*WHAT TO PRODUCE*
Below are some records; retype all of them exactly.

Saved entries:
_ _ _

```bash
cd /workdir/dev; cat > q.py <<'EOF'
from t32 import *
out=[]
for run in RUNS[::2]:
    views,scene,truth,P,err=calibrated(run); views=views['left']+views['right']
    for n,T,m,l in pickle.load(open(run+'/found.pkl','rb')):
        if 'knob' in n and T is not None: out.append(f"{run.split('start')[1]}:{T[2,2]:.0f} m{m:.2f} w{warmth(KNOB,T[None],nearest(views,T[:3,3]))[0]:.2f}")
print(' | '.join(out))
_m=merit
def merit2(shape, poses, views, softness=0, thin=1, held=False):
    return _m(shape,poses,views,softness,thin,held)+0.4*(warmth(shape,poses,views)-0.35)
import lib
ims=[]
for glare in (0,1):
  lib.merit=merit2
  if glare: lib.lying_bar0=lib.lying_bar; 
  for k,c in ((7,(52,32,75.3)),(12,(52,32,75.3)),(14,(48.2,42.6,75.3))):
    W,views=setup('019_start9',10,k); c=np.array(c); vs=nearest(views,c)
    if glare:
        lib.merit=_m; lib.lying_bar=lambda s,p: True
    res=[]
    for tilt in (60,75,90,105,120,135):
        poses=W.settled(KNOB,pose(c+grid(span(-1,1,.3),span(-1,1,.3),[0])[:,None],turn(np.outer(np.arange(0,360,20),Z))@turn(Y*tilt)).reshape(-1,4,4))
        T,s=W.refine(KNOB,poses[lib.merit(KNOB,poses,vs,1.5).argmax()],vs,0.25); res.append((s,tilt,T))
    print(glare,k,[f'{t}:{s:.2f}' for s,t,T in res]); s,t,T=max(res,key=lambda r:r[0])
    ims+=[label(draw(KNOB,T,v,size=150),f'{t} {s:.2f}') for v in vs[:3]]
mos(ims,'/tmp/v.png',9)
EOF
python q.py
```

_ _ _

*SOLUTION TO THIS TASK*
```bash
cd /workdir/dev; cat > q.py <<'EOF'
from t32 import *
out=[]
for run in RUNS[::2]:
    views,scene,truth,P,err=calibrated(run); views=views['left']+views['right']
    for n,T,m,l in pickle.load(open(run+'/found.pkl','rb')):
        if 'knob' in n and T is not None: out.append(f"{run.split('start')[1]}:{T[2,2]:.0f} m{m:.2f} w{warmth(KNOB,T[None],nearest(views,T[:3,3]))[0]:.2f}")
print(' | '.join(out))
_m=merit
def merit2(shape, poses, views, softness=0, thin=1, held=False):
    return _m(shape,poses,views,softness,thin,held)+0.4*(warmth(shape,poses,views)-0.35)
import lib
ims=[]
for glare in (0,1):
  lib.merit=merit2
  if glare: lib.lying_bar0=lib.lying_bar; 
  for k,c in ((7,(52,32,75.3)),(12,(52,32,75.3)),(14,(48.2,42.6,75.3))):
    W,views=setup('019_start9',10,k); c=np.array(c); vs=nearest(views,c)
    if glare:
        lib.merit=_m; lib.lying_bar=lambda s,p: True
    res=[]
    for tilt in (60,75,90,105,120,135):
        poses=W.settled(KNOB,pose(c+grid(span(-1,1,.3),span(-1,1,.3),[0])[:,None],turn(np.outer(np.arange(0,360,20),Z))@turn(Y*tilt)).reshape(-1,4,4))
        T,s=W.refine(KNOB,poses[lib.merit(KNOB,poses,vs,1.5).argmax()],vs,0.25); res.append((s,tilt,T))
    print(glare,k,[f'{t}:{s:.2f}' for s,t,T in res]); s,t,T=max(res,key=lambda r:r[0])
    ims+=[label(draw(KNOB,T,v,size=150),f'{t} {s:.2f}') for v in vs[:3]]
mos(ims,'/tmp/v.png',9)
EOF
python q.py
```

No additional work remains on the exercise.